(CN) – California’s overcrowded state prisons are ripe for a devastating coronavirus outbreak, lawyers for inmates told a panel of three judges considering a motion for the emergency release of thousands of medically high-risk prisoners.
“The conditions in the prisons are a tinderbox and will remain a tinderbox unless this court acts,” said attorney Donald Specter with the Prison Law Office on Thursday. “The overcrowding in our prisons is literally a matter of life and death.”
The long-running court battle to reduce overcrowding stems from a federal lawsuit brought by inmate Ralph Coleman in 1990, followed ten years later by a companion case featuring lead plaintiff Marciano Plata.
In 2009, a panel of three federal judges ordered the California Department of Corrections and Rehabilitation to create a plan to cut its prison population to 137.5% of capacity, an order upheld in a landmark U.S. Supreme Court ruling in 2011 that found extreme overcrowding led to unsanitary conditions that were “breeding grounds for disease.”
So far, the CDCR has followed that order, but the inmates’ attorneys say the current population cap isn’t enough to allow prisoners to stay safely separated.
A six-foot distance between prisoners is impossible to keep, Specter argued, as they are housed in dorms with bunkbeds spaced about 30-40 inches apart.
Figures uncontested by either side show that 46,265 people currently live in prison dorms, and 29,401 live in dorms that are at or over 137.5% of capacity. Of that number, 13,458 prisoners live in dorms at or over 175% of capacity.
The emergency motion seeking to mitigate conditions that could spread the coronavirus was filed on March 25.
At that time, there was one recorded case of an inmate who had contracted the virus. There were seven infected staff. By Thursday’s afternoon hearing, lawyers said there were eight cases among inmates and 25 among prison staff.
“Everyone agrees population reduction is necessary in the current pandemic. Both parties. That would seem to make this court’s job’s easier,” said Prison Law Office attorney Sara Norman. “But there’s a significant gap between what defendants say needs to happen and what they need to do to get there. The state’s remedies fall far short of accomplishing the ends that we all know is necessary.”

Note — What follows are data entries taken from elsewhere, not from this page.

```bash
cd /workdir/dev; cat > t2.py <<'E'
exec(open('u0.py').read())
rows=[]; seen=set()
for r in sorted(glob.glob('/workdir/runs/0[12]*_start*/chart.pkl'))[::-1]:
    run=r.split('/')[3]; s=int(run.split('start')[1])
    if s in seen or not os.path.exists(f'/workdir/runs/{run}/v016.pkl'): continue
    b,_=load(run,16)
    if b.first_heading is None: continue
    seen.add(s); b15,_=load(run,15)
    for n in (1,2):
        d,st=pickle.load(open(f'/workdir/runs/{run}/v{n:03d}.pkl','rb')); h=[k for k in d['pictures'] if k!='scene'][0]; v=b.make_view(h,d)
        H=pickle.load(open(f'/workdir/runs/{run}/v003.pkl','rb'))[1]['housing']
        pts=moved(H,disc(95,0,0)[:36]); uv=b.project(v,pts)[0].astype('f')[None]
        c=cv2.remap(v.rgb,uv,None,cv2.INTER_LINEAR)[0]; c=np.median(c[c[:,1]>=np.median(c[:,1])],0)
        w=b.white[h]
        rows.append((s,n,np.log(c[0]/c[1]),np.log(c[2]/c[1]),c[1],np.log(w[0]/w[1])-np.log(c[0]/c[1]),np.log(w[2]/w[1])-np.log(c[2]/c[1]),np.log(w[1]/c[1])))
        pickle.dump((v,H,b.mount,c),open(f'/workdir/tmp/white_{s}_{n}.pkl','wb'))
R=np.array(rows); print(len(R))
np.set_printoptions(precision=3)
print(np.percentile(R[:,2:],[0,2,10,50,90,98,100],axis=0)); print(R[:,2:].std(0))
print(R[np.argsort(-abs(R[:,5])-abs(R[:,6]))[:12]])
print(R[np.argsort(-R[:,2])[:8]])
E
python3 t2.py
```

The hearing was conducted telephonically, and hosted by U.S. District Judge Jon Tigar. He was joined by U.S. District Judge Kimberly Mueller in Sacramento and Ninth Circuit Court of Appeals Judge Kim Wardlaw.
“Does the Eighth Amendment require six-foot physical distancing in every jail in the U.S. and do we need to hold that it does in order to grant your motion?” Tigar asked Norman.
The Eighth Amendment prohibits cruel and unusual punishment and excessive bail, and courts have held that prisons are also obligated to provide medical care.
“Minimally adequate care cannot be provided under the current circumstances without social distancing,” Norman said.
Tigar asked the same question of attorney Paul Mello with Hanson Bridgett, who argued for the state.
“I don’t believe that the state did agree that six-foot social distancing is constitutionally required in a correctional setting,” Mello said.
He added that the inmates had not shown that the prisons have been deliberately indifferent to the pandemic threat.
Mueller said the state hadn’t represented to the court whether it can achieve the recommended six-foot distance between inmates in the dorms.
“We are trying to increase social distancing and we should be afforded the opportunity to attempt to increase social distancing,’ Mello said, noting that prisons have already reduced their intake of new inmates.
The CDCR also plans to release 3,496 non-violent offenders whose crimes do not involve sex offenses or domestic violence and who are within 30-60 days of their parole dates.
Mello said the CDCR is moving “at breakneck speed” to mitigate an outbreak in the prison system, and is looking into relocating prisoners to gyms and other vacant buildings.
“We should be afforded the opportunity to do those things without the intervention of this court,” he said. “No system in the country has taken the steps CDCR has taken to address this pandemic. No system has gone as far as we have.”
The court should also consider the extraordinary amount of hours it takes to prepare an inmate for early release, at least six hours per prisoner, Mello said. Some need to arrange for housing, and those with chronic health conditions might end up in hospital emergency rooms.
Mello also said the court should consider that the CDCR has complied with the previous population reduction order for five years. Under the Prison Litigation Reform Act, the court cannot order it to act more quickly in response to an unforeseeable pubic health crisis, he added.
“Isn’t it a fact that defendants are in compliance with the original injunction issued by the three-judge panel and affirmed by the Supreme Court?” Wardlaw asked the plaintiffs’ lawyers.
Specter answered that when the court imposed the population cap ten years ago, “it recognized that number may be subject to change based on changed circumstances.”
Norman argued that the court should at least order the state to immediately assess how many prisoners it can safely house six feet apart in a dorm.
She also asked the court to order the state to present by Monday a plan to relocate prisoners to alternative housing, noting its ability to quarantine cruise ship passengers at military bases.
“It is within the court’s power to close the gap between what defendants have already started to do and what everyone agrees must happen,” she said.
The panel took the arguments under submission.